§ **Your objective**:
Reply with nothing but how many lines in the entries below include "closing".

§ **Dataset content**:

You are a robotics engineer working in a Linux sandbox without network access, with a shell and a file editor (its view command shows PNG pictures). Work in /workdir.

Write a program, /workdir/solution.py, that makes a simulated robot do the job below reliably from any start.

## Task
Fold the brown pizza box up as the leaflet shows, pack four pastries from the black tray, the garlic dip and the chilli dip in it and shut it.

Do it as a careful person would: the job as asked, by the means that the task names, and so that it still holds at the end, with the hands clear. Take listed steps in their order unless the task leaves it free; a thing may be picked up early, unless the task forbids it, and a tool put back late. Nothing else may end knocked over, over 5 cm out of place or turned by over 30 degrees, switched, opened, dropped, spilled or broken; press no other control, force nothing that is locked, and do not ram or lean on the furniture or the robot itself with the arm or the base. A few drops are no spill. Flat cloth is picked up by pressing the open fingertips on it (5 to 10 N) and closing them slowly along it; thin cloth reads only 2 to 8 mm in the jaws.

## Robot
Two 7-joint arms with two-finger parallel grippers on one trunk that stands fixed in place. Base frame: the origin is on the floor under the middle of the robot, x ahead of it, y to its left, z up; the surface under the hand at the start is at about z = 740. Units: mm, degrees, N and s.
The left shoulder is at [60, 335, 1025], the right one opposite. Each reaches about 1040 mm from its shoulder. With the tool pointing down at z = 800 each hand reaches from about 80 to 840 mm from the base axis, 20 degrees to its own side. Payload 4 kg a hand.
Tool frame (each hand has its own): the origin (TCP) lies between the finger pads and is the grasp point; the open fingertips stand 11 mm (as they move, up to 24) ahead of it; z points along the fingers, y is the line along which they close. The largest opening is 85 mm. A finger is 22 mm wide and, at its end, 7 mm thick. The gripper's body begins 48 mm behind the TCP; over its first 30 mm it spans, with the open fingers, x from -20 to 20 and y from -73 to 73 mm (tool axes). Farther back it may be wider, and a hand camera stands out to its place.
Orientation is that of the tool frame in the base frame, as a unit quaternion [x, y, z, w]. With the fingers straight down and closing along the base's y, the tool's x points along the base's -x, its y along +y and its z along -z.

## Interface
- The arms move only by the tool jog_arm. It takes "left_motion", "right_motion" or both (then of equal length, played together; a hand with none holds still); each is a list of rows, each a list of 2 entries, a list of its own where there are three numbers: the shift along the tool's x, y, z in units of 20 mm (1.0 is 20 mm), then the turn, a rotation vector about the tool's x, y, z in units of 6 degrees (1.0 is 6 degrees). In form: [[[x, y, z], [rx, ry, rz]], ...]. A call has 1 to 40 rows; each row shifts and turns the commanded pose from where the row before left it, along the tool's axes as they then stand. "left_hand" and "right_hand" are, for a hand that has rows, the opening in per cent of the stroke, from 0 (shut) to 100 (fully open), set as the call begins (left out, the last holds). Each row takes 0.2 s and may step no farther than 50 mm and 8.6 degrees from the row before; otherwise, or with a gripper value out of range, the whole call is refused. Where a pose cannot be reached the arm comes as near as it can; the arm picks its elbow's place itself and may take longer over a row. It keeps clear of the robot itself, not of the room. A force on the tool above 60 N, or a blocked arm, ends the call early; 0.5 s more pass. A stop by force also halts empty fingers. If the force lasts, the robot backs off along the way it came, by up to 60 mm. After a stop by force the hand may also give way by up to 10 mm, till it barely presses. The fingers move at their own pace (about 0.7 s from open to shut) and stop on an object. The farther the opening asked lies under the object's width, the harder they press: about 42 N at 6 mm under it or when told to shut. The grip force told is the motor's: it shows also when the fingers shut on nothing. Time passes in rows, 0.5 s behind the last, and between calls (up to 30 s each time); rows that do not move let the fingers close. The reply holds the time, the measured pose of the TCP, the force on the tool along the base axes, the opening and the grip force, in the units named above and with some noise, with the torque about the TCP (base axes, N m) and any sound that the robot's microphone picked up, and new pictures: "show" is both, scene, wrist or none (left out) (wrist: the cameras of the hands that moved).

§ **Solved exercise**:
2